Сокджин выглядит обиженным и собственную неправоту признавать не хочет.

Вот только Донхи показательно отказывается обслуживать их столик, так что и Намджун не получает свой любимый «Секс на пляже», и Хосоку приносят не то пиво, а Мино и Ёнгук синхронно кривятся от разноцветной палитры шотов, которую приносит вторая барменша со сладенькой улыбочкой. Сокджину вообще ничего не приносят, и Юнги отказывается идти разбираться с этим.

Донхи, наверное, так бы и сумела тихонечко свалить домой после смены, если бы бдящий Намджун не схватил её в буквальном смысле за волосы (за что тут же получил размашистую затрещину) и не потребовал гулящую мать домой, к ребёнку.

Парни дружно обплевались пивом.

И только Юнги злорадно ухмылялся сцене избиения младенцев, потому что этого самого «ребёнка» он помогал покупать… Что дало Намджуну кучу компромата на старшего в виде почти сотни фоточек, которые вредный юрист скинул ему с припиской «понимаю, почему ты так фанатеешь по корги — у них такие мягонькие жопки».

И даже если Юнги и правда перетискал всех до единого зверушек в магазине, то ну и что?

***

— Привет, малышка! Иди ко мне, моя хорошая, мой комочек радости, моя утипутилапочкисладкие ыыыыыыыыы…

— Оставь её себе, — Донхи фыркает немного с обидой, и Намджун даже спотыкается на ровном месте, но продолжает делать сюсюкающий вид. Котенок умильно зевает и шершаво выдает свое «мнхя». — Ты же её уже даже своей называешь.

— Я и тебя своей малышкой называю, и что с того?

Если бы Намджун не видел, то не поверил бы.

Донхи заливается румянцем. Краснеет действительно трогательно — при её-то худобе вообще всё выглядит именно таким; сначала нежно-розовым покрываются скулы, после краска стекает на впалые щеки и перебегает на шею, а дальше…

Дальше — только воображение, потому что горловина привычно мешковатой кофты мешает. Сильно.

— Ты меня просто… так называешь, и не своей, и… В общем… К чёрту, забей, — Донхи нервно щелкает непонятно когда вытянутой зиппо и ловко уворачивается от попыток обнять — Намджун еще не научился преодолевать её чисто змеиную вертлявость и ползучесть.
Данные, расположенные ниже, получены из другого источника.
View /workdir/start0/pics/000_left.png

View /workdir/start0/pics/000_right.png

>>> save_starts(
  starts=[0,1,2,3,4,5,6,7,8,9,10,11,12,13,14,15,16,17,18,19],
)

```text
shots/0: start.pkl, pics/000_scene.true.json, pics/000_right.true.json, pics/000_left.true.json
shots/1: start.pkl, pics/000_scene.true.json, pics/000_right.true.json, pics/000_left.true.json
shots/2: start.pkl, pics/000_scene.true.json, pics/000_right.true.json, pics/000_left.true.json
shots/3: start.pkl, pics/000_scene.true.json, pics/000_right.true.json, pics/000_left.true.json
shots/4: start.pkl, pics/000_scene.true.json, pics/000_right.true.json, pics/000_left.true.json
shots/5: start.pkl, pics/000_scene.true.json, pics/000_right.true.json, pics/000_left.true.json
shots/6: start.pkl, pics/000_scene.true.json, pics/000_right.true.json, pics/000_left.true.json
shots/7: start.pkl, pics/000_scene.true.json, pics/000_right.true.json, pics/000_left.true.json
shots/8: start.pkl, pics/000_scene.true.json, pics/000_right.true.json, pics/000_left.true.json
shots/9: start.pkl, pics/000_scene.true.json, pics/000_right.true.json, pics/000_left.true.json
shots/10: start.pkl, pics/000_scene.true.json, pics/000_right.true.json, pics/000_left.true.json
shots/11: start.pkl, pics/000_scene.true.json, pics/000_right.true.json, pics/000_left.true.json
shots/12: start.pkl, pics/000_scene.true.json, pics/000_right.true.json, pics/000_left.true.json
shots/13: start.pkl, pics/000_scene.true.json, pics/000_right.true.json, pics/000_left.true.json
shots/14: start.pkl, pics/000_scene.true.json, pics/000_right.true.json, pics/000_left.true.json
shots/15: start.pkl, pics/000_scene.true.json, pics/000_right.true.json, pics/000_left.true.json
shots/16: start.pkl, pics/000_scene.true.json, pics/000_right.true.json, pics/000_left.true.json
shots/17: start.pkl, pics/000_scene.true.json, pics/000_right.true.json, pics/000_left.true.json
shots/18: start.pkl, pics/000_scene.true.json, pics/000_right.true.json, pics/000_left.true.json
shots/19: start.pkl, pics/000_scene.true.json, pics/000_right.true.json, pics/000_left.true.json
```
А еще вот так, со спины, с этими её острыми плечами и выпирающими лопатками девушка неутомимо напоминает ему что-то потустороннее, даже с уклоном в инфернальность. — Я вообще к чему: ты к этому пылесборнику, очевидно, успел прикипеть душой, она с твоих рук не слезает и на мои идти не хочет; так что разве не лучше будет просто взять и оставить это недоразумение тебе?

— Нет.

Донхи вздыхает. Да, этот стервец иногда и поупрямиться может…

— Ладно, — она решается и наконец выдвигает свой последний аргумент, один из самых весомых для нее, на самом деле. — У меня нет финансовой возможности содержать пылесборник.